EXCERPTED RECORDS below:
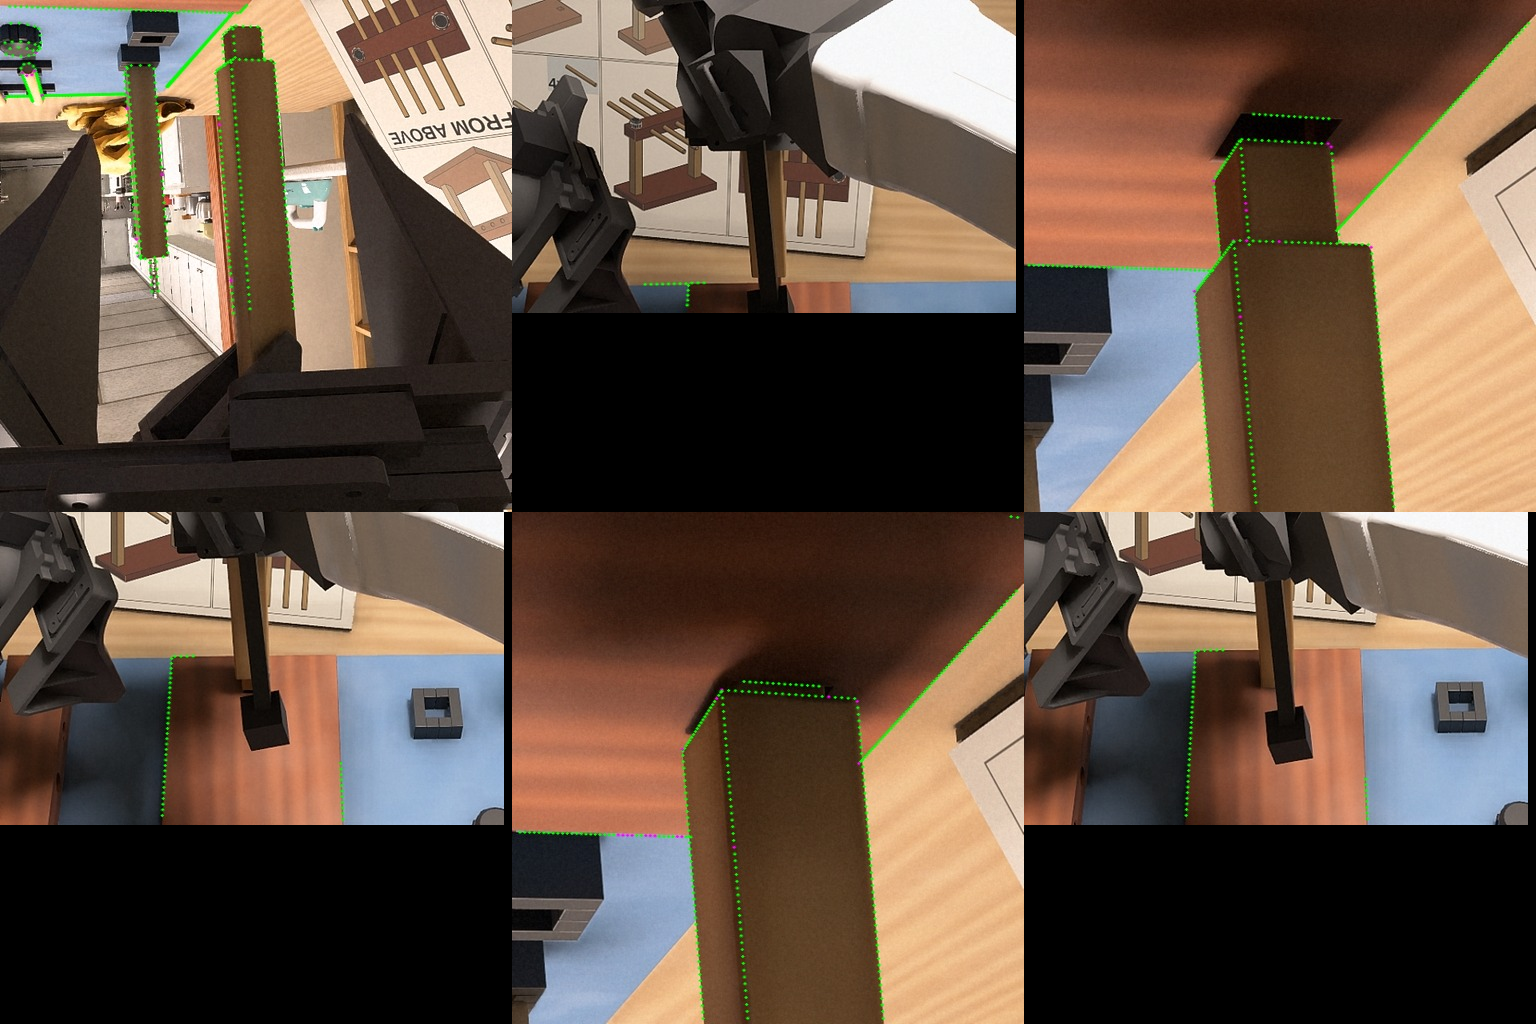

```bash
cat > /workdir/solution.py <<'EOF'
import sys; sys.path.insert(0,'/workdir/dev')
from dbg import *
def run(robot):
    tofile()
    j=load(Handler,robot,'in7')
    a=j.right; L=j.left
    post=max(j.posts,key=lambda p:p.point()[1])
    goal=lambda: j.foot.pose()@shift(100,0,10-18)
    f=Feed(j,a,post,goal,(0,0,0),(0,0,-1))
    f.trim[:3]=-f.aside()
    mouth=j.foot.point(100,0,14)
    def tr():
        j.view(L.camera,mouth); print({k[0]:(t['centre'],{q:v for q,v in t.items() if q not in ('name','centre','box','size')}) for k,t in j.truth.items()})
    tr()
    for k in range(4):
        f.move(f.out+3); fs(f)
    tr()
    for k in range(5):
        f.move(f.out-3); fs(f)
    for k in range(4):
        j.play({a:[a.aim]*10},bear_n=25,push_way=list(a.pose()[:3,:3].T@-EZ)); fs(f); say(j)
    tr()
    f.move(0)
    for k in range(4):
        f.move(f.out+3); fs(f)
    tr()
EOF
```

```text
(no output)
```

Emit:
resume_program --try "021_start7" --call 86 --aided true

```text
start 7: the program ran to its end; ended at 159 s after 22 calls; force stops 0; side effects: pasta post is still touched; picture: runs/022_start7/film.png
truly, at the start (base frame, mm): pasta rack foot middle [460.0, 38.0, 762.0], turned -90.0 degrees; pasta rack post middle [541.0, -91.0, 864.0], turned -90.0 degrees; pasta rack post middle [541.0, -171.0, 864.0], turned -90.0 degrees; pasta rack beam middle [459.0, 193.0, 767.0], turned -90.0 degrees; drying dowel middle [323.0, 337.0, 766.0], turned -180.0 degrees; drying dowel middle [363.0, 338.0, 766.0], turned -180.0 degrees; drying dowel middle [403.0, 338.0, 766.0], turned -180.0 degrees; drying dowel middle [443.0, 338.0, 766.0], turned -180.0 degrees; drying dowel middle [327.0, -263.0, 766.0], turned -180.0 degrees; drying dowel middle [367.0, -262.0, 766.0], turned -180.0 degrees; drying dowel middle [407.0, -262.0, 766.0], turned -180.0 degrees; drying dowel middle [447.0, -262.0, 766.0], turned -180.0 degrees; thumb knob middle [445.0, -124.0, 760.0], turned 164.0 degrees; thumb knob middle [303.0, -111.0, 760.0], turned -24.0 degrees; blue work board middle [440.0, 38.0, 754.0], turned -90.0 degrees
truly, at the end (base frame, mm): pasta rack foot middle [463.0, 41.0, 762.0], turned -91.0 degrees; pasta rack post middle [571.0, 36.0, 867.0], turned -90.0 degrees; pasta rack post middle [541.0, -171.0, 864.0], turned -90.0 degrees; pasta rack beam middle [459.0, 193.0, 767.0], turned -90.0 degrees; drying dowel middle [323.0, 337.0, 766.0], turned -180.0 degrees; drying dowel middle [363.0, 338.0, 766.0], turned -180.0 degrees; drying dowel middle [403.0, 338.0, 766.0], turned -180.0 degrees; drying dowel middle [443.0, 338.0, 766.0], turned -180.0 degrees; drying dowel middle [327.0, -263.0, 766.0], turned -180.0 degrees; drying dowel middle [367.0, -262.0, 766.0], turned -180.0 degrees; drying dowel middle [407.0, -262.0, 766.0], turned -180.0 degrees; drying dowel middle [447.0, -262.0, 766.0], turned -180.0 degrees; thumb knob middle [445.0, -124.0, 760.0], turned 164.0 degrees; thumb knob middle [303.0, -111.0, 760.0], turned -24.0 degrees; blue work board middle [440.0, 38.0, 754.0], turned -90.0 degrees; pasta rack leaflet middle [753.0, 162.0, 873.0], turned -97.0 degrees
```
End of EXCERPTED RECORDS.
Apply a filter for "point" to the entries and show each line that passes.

    post=max(j.posts,key=lambda p:p.point()[1])
    mouth=j.foot.point(100,0,14)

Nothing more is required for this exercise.